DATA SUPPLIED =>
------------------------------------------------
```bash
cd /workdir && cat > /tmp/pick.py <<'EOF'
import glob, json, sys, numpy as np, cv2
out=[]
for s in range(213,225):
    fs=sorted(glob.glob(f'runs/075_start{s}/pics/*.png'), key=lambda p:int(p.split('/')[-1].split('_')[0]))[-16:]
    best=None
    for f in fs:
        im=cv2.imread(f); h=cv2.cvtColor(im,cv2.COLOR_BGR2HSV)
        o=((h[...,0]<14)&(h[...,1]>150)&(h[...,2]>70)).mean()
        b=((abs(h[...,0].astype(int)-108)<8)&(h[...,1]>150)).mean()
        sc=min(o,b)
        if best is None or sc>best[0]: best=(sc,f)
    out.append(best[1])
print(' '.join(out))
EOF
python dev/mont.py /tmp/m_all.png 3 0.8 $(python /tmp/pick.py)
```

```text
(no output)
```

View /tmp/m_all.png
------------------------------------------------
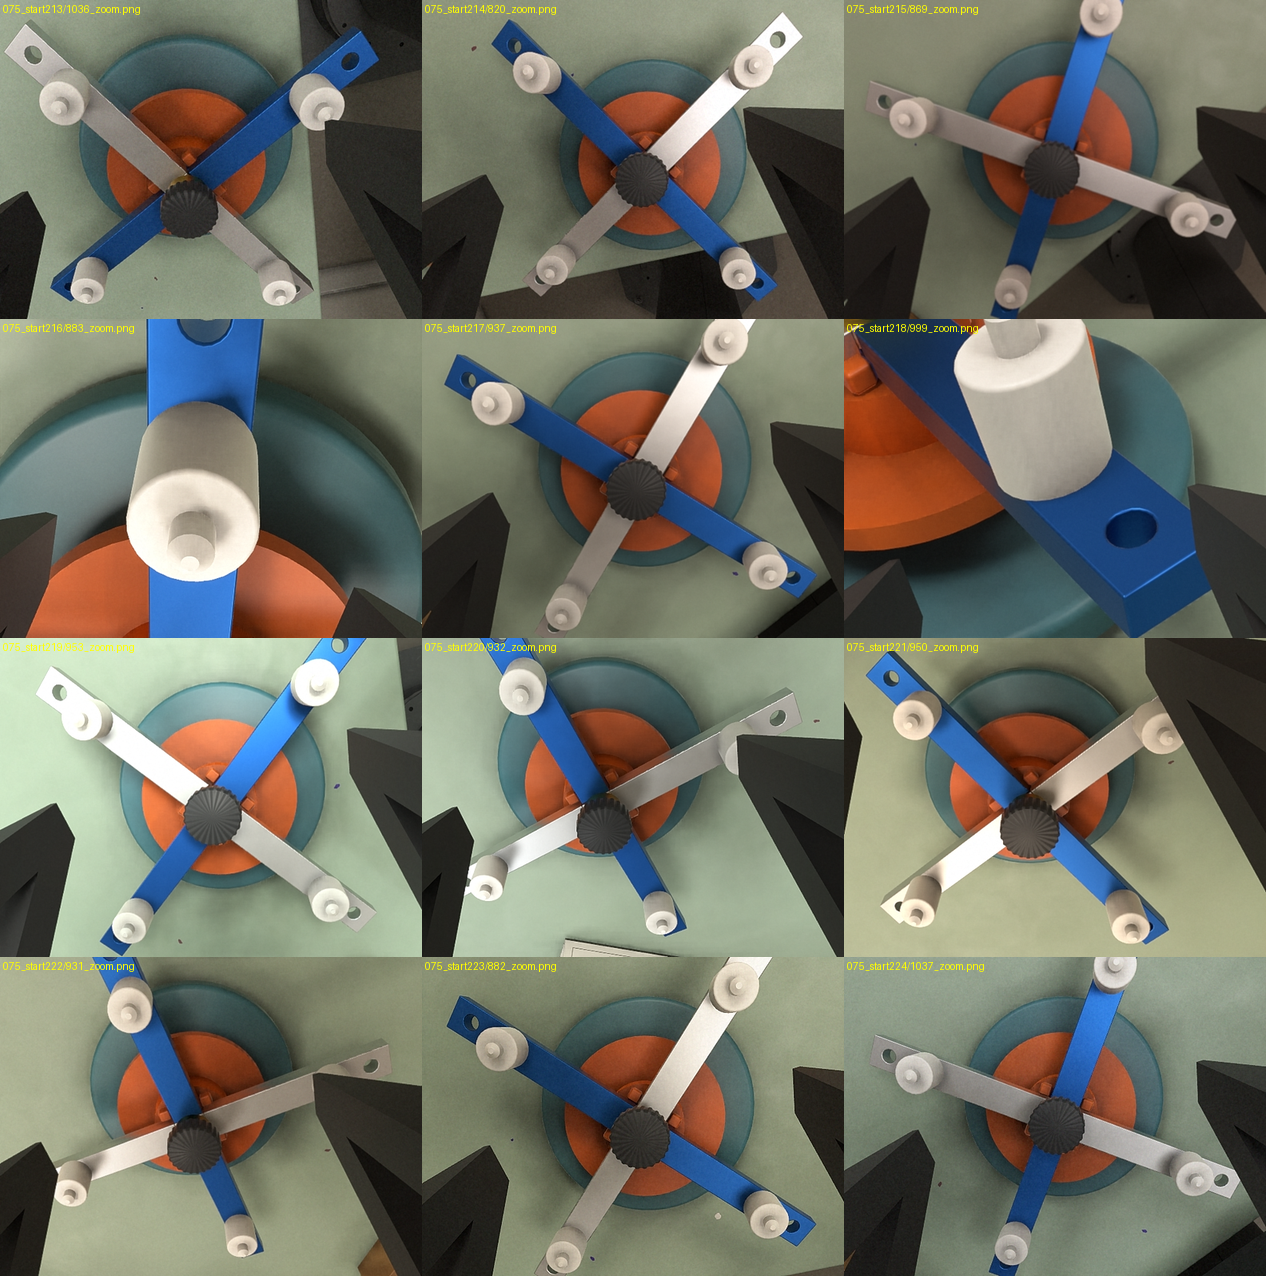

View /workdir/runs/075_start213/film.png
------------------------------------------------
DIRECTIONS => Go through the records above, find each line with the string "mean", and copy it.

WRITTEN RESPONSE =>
        o=((h[...,0]<14)&(h[...,1]>150)&(h[...,2]>70)).mean()
        b=((abs(h[...,0].astype(int)-108)<8)&(h[...,1]>150)).mean()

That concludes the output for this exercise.